Degree of tool support (either bots, apps like Huggle, or userscripts) is not distributed in a need-based way. Stewards, who address a wide variety of high-importance community issues, including extreme vandalism, across (theoretically) all wikis have some of the lowest levels of tool support, and their work tends to be among the most complex, and therefore expertise and labor-intensive.
That said, the vast majority of research I was able to review for this project is based on analysis and reports from English Wikipedia. I was able to find relatively little direct information about vandal fighting on other wikis. Therefore, the decision to focus on non-English Wikipedias for this project is well-motivated.
Key questions for interviews
- What tools/rules/roles re:anti-vandalism are different on your home wiki than on other wikis you know of?
- What tools/rules/roles are most salient to your particular anti-vandalism work and why?
- What kinds of vandalism are most concerning to you? Which are most prominent on your wiki?
- How collaborative is the process you follow when you patrol?
- To what degree does your work involve collaboration/coordination with autonomous agents like bots?
- In your opinion, what are the biggest existential threats, if any, that vandalism can present to Wikipedia?
- What kinds of vandalism is hardest to spot? What do you look for when encountering these kind of vandalism?

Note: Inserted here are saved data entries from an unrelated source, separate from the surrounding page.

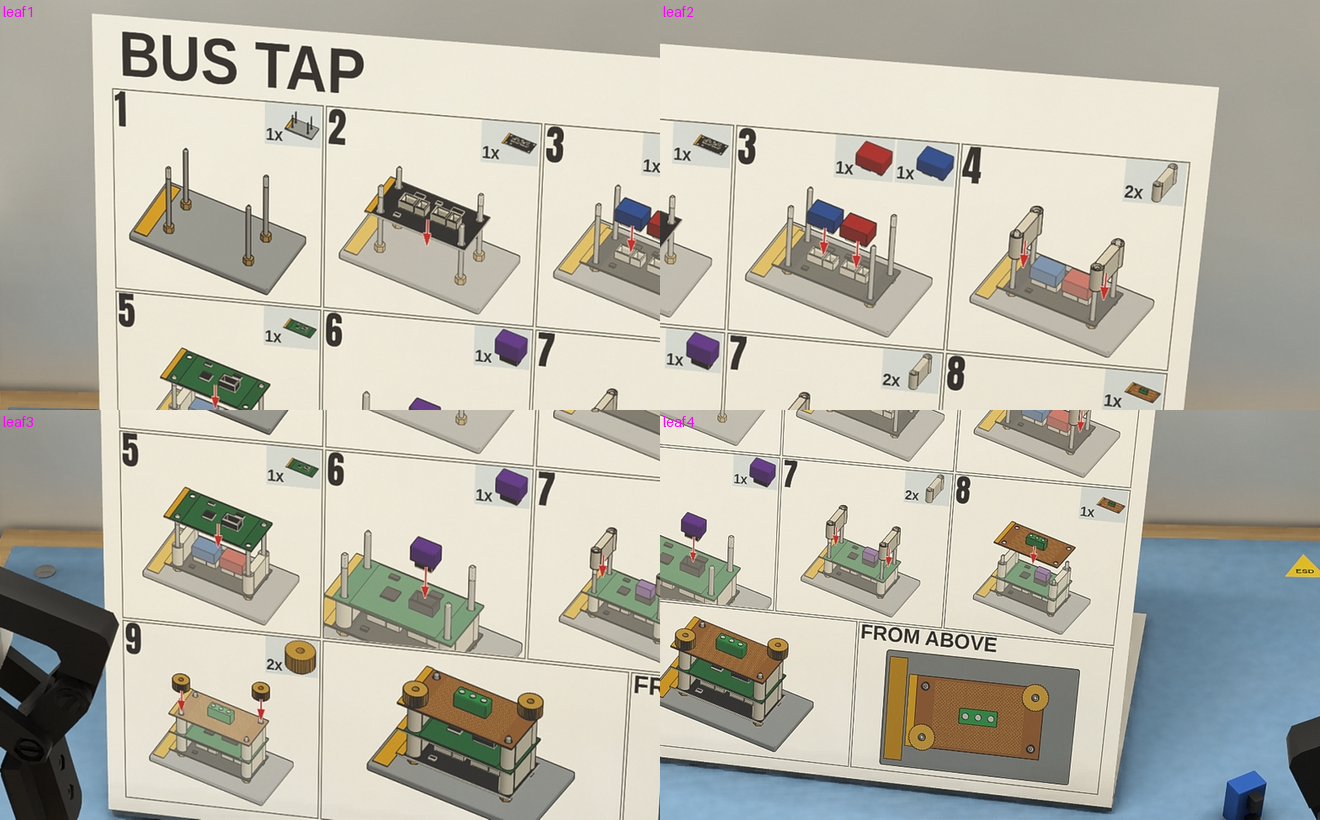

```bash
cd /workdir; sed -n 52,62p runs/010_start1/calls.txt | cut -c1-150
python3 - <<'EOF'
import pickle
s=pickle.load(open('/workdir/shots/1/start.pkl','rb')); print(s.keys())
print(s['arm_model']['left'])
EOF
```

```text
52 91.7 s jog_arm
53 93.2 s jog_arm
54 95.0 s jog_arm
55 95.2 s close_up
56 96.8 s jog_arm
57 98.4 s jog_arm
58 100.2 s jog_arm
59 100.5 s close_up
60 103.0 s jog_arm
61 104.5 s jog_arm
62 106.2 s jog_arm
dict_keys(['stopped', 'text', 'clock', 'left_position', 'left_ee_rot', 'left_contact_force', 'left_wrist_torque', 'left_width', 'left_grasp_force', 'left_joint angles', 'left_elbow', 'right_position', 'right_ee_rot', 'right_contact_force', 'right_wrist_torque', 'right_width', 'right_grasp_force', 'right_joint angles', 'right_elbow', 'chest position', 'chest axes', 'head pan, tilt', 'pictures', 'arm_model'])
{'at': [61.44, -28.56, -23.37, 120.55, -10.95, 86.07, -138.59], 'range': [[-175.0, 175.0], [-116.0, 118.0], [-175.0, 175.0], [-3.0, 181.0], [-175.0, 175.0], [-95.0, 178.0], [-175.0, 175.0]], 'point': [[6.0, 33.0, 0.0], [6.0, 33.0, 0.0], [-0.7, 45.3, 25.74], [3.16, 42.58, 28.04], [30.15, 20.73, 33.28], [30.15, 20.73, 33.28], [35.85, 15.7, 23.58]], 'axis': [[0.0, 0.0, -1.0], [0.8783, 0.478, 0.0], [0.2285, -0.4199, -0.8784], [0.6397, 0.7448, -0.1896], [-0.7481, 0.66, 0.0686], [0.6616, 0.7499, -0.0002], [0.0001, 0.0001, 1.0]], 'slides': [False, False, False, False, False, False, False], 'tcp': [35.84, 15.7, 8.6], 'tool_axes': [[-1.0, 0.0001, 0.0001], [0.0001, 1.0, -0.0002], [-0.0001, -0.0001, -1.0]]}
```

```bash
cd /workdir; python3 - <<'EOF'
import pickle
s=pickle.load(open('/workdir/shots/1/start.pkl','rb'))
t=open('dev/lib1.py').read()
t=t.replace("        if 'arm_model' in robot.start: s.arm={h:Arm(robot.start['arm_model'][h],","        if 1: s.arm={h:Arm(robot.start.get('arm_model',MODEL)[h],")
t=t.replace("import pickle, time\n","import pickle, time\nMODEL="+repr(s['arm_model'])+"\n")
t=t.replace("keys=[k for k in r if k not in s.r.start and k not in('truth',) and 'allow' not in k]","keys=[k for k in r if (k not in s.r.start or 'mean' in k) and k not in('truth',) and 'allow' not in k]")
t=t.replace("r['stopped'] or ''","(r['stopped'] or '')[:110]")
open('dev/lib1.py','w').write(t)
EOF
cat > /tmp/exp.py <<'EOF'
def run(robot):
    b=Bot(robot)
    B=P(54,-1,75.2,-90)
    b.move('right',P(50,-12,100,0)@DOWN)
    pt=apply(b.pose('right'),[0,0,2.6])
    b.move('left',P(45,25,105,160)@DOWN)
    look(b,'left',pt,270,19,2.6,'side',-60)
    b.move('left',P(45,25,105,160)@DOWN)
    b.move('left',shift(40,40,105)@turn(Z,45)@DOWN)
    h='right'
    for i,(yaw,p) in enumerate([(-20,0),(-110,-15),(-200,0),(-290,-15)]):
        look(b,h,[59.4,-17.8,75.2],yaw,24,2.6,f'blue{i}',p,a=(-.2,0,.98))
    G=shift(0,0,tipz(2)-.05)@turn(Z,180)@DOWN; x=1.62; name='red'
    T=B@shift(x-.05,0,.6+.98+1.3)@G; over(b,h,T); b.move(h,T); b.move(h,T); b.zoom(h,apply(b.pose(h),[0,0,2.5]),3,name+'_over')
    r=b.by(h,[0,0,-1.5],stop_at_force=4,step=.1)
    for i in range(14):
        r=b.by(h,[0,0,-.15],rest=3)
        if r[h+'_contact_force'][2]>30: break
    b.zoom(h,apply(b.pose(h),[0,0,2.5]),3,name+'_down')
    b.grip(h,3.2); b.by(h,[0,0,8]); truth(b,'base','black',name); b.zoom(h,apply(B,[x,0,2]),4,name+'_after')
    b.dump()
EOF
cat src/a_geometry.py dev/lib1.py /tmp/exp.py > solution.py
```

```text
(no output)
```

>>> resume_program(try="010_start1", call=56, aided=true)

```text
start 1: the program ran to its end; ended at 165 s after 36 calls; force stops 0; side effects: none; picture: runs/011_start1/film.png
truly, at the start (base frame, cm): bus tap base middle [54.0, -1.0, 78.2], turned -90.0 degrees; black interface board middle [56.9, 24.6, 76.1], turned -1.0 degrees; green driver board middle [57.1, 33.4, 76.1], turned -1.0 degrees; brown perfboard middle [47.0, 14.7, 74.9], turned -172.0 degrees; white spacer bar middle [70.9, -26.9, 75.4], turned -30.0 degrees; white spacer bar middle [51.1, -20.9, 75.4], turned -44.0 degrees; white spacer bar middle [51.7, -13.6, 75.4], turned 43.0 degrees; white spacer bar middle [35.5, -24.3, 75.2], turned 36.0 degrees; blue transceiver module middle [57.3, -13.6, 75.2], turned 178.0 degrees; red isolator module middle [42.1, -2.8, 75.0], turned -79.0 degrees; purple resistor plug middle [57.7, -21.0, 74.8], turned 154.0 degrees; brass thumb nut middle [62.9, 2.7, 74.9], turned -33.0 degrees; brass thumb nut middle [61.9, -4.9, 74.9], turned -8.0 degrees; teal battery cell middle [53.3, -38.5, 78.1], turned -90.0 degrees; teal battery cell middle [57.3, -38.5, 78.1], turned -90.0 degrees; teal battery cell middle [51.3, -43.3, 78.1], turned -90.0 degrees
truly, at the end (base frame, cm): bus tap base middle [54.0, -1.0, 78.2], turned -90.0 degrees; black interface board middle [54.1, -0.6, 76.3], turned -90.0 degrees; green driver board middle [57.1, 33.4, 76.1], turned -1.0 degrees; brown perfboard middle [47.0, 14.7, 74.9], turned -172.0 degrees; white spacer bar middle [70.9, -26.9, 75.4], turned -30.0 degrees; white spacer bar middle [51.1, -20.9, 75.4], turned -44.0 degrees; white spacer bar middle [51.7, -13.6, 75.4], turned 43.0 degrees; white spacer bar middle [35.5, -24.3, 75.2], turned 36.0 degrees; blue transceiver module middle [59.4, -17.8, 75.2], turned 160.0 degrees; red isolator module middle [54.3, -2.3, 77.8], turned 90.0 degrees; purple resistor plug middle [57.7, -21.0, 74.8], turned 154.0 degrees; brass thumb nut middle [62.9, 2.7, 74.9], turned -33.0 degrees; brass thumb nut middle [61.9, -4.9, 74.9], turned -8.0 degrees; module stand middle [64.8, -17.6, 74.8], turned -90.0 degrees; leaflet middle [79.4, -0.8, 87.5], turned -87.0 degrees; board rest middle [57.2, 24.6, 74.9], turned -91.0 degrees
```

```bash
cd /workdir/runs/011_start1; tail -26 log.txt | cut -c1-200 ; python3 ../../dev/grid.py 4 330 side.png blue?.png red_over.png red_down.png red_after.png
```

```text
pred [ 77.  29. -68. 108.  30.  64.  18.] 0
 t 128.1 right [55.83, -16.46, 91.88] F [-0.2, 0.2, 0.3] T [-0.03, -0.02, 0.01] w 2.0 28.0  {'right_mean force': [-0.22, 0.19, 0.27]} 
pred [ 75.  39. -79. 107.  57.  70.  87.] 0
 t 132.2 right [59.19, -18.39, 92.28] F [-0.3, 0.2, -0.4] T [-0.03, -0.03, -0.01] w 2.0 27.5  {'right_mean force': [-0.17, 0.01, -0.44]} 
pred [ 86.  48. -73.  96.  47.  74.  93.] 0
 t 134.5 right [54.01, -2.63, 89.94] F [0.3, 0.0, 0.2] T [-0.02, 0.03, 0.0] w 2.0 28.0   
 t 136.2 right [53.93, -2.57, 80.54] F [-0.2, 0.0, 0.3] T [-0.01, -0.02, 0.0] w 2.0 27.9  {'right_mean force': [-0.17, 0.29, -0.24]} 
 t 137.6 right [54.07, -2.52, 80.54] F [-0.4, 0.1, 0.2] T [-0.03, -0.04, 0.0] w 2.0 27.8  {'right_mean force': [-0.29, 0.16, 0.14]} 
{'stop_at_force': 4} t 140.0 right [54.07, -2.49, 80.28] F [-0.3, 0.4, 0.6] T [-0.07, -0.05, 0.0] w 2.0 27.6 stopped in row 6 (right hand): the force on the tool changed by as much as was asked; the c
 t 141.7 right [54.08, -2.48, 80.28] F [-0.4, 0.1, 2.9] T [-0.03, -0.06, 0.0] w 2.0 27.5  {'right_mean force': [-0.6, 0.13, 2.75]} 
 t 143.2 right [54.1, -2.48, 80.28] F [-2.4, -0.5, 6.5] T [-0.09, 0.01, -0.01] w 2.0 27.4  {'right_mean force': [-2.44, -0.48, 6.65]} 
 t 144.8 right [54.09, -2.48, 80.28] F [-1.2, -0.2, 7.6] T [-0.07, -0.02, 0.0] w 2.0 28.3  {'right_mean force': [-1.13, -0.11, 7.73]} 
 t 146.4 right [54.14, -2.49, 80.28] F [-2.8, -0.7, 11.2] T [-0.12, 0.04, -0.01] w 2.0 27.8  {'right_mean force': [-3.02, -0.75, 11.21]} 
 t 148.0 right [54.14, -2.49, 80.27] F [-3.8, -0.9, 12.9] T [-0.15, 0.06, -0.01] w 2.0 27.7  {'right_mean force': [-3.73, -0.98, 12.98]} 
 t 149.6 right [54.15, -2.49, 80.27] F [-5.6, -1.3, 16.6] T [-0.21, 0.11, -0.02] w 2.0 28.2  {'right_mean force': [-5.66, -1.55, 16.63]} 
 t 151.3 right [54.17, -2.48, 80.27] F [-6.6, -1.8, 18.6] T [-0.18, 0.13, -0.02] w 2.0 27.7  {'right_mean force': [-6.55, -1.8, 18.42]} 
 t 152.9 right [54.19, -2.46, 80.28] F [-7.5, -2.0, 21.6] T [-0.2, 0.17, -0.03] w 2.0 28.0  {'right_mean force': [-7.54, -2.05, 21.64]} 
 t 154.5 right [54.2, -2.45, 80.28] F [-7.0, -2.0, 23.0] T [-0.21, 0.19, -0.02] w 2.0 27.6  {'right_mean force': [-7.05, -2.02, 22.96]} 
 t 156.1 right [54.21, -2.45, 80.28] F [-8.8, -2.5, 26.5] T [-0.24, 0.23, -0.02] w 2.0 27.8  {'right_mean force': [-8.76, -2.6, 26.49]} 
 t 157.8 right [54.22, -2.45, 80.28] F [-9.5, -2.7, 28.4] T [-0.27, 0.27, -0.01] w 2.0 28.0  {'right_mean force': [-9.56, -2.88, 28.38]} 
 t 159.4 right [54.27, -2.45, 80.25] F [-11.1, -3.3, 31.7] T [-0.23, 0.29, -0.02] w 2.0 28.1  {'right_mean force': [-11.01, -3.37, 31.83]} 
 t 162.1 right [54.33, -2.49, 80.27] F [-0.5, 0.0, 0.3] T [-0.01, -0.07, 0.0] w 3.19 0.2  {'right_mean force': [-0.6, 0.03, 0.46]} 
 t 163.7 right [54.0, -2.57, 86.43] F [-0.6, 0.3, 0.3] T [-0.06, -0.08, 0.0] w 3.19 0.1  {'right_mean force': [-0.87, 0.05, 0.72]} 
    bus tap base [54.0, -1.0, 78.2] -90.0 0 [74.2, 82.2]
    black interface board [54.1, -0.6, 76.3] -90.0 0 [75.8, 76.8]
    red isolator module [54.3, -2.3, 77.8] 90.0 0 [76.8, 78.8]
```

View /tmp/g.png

- Have you encountered any of the following: hoax articles, coordinated attempts to insert mis/disinformation across multiple articles, attempts to use non-credible sources to support dubious claims
- What's the longest time you take on any particular vandalism case? What kind of vandalism is that?
- (If your wiki has vandalism-detection/prediction algorithmic tools) How much faith do you put in these algorithmic judgements? Have you noticed cases where they work particularly well, or particularly poorly?
- What metadata about vandals or vandalism edits is most useful/necessary for determining or dealing with vandalism, that is currently not accessible to you or hard to access?